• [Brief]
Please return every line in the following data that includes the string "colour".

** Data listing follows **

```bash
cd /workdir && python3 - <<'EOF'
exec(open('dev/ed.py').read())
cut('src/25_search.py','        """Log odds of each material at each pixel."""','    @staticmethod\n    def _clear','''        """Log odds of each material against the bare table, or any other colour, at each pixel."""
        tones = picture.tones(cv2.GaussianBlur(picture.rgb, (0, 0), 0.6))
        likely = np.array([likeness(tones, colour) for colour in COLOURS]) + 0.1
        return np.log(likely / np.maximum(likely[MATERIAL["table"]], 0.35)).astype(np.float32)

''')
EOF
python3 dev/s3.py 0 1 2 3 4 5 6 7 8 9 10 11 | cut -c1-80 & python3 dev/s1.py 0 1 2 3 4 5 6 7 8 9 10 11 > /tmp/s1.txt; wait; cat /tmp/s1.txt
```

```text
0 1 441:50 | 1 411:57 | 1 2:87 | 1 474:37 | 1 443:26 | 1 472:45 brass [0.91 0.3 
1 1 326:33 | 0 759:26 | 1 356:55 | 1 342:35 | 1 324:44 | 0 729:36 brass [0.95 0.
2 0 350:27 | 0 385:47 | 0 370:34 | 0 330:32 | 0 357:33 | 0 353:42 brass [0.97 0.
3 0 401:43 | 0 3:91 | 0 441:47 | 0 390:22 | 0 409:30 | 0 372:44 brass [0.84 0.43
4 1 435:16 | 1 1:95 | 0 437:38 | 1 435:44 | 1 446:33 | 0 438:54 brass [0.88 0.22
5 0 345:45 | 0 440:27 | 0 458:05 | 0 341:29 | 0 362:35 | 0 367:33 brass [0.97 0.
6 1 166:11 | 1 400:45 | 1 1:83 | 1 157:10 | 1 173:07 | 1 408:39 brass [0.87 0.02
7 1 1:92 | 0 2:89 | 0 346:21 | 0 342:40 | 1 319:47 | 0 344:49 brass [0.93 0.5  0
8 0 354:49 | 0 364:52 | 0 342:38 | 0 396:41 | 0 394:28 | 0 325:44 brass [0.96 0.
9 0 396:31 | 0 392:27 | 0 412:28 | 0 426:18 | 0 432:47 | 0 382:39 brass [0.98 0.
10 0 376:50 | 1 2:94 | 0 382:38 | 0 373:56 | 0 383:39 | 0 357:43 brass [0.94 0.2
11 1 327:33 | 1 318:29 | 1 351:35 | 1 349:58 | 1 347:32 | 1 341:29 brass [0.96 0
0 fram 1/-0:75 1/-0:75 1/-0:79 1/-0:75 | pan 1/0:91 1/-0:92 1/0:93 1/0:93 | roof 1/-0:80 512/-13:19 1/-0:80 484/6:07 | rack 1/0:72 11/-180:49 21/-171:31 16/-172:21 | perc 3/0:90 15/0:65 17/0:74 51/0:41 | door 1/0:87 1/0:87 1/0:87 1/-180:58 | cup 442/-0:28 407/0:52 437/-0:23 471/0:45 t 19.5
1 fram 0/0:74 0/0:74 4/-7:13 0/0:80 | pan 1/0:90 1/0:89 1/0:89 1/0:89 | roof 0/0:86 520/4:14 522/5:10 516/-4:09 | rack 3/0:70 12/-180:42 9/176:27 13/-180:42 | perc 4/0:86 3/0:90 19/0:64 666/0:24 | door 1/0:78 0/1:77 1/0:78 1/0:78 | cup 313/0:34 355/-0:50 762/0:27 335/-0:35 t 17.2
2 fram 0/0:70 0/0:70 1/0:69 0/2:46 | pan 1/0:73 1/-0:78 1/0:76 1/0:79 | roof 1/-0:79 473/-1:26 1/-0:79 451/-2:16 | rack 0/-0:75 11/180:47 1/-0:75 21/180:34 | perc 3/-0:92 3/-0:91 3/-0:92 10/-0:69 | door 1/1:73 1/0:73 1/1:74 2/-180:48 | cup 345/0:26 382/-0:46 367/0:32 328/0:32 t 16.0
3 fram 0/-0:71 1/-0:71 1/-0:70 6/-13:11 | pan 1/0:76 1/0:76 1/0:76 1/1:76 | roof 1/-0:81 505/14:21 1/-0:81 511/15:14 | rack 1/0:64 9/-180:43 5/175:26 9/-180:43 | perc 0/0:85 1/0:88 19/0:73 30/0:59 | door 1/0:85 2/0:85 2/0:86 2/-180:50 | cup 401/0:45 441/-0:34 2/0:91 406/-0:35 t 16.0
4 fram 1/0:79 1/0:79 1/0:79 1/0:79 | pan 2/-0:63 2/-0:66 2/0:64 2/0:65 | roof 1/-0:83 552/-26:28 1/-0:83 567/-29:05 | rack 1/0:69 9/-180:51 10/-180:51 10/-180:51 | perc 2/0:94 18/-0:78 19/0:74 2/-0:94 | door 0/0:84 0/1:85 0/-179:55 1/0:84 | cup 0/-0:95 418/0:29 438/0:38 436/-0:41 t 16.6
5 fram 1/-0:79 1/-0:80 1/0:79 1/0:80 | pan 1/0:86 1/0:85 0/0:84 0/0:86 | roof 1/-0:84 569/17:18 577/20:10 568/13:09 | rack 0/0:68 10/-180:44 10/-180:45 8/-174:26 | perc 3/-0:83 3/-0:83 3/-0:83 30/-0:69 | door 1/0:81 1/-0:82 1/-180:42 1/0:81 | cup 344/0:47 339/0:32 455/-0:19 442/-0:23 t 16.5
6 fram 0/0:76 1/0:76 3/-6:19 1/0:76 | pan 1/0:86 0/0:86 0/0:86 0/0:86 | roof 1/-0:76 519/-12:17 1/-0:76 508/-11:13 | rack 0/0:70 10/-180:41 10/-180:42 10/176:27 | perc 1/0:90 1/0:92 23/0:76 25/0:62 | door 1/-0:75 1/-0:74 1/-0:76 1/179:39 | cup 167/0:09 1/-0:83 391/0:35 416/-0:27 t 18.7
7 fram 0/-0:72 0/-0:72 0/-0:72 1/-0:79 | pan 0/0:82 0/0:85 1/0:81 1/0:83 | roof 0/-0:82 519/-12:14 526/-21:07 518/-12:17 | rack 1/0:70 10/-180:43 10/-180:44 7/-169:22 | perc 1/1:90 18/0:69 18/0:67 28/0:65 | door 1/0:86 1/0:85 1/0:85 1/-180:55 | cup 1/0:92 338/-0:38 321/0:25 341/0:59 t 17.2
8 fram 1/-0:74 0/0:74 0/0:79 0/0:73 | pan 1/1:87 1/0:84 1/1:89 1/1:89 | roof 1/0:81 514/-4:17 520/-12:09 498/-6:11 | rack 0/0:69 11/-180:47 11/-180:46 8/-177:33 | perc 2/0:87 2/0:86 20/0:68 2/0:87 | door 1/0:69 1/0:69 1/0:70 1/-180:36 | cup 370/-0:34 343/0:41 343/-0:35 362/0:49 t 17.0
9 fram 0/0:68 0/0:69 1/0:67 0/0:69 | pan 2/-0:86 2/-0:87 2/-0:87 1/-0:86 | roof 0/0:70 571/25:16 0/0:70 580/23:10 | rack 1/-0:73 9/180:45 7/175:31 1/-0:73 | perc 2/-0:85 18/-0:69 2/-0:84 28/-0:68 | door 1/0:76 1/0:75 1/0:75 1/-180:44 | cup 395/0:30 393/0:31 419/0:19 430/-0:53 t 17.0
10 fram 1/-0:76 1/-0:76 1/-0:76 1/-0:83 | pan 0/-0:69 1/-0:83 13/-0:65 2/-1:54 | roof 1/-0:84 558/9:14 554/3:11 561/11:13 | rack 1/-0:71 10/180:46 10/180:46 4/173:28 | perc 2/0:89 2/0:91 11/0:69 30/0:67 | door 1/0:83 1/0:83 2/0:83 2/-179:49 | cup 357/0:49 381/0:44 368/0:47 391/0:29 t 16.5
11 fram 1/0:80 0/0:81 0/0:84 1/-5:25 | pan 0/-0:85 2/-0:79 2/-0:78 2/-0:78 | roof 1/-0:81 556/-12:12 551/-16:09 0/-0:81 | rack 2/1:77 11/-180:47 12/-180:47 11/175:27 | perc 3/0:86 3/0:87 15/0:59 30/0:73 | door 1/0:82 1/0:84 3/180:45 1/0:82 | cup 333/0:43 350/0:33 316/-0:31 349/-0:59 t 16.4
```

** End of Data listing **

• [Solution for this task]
cut('src/25_search.py','        """Log odds of each material at each pixel."""','    @staticmethod\n    def _clear','''        """Log odds of each material against the bare table, or any other colour, at each pixel."""
        likely = np.array([likeness(tones, colour) for colour in COLOURS]) + 0.1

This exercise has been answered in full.